We have already recognized that top-scoring running backs are the largest advantage you can have in context of their position and the rate of running backs producing starting weeks at double-digit game rate actually surpasses the wide receiver position. At 10 or more games of starting production, 12.5% of all running backs to have at least one starting week have gone on to have 10 or more compared to 11.9% of all wide receivers and they sustain that edge all the way through the high-end of the chart above. This is no doubt a byproduct of the scarcity of good running backs to begin with while the wide receiver position has more competition. 

While elite backs do have more wire-to-wire leverage than elite wideouts, there is more stability in finding wideouts who are turning in multiple starting-caliber weeks. Wideouts that turn in at least one starting week have a higher rate of matching that feat compared to running backs all the way until we reach that double-digit mark. 

OPPORTUNITY COST

Wrapping things up, the one last thing we need to mention within all of this context is opportunity cost. Where a strictly value-based approach can get you into some trouble is the supply and demand component of fantasy football. 

A traditional fantasy football lineup requires only one starting tight end, but at least two running backs and wide receivers. Adding on injury rates, players busting, a potential third starting wide receiver requirement and the possibility of added flex spots, the demand for running backs and wideouts is much greater than the other positions. Even before factoring in that those players score more points as we just showed; they are inherently more expensive in drafts because the need to obtain those players is higher. 
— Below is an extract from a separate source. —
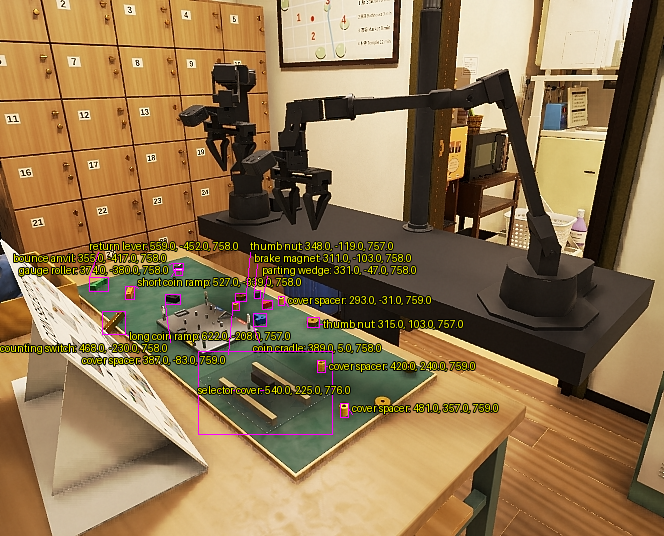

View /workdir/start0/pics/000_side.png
What many value-based approaches fail to fully encapsulate is demand in relation to cost. While your board may be telling you that you should take a quarterback or tight end versus a wideout or a running back at a specific point because his value over the baseline player of his position is greater than anyone else available, what it doesn’t account for is where the cost of the other positional baselines is. 

Over the past decade, the TE12 has been drafted at an average pick of 116.6 overall while the average QB12 has been selected at 93.0 overall. The RB24 has held an ADP of 64.5 overall and the WR36 an ADP of 92.3 (the WR24 at 58.1).

If your baseline player at the position in terms of generating your value system is being selected that much later than the baseline at another position then you are forfeiting part of your edge gained by being forced to take on -and be correct on – players that fall below those value-generated baselines at other positions.  There is the conundrum you will face when drafting a quarterback or tight end — positions where you only start one player — early in drafts, since you will then have to forego selecting a running back or wide receiver with that draft pick and sacrifice some of the supply that meets the demand for your league’s starting requirements. This is also why value-based drafting models tend to produce teams that offer less overall upside, since they are inherently cautious on positional leverage over draft cost.  If you can land a Travis Kelce, then things are gravy. But missing with a selection of George Kittle or Zach Ertz at a high draft cost like last season puts you in an extra bind since you are inherently chasing the running back and wide receiver positions throughout the draft.

I can make more of a good case for early-round tight ends over quarterbacks, but that is the question you will have to ask yourself when looking to take an early-round plunge at those positions since you inherently need more backs and wideouts altogether. 

We were running dense here, so as TL;DR…

  • Wide receivers score more points than running backs outside of the very top of the position in any format that rewards receptions.
  • Top running backs provide the highest scoring leverage from a weekly and seasonal perspective out of all of the positions.
  • Wide receiver is the deepest scoring position in relation to matching the production of the top scorers at the position on a seasonal level.
  • Top tight ends provide a positional edge nearly on par with running backs and finding tight ends that stack starting-caliber scoring weeks is the rarest among all positions.
  • Top quarterbacks provide the lowest weekly advantage of all positions.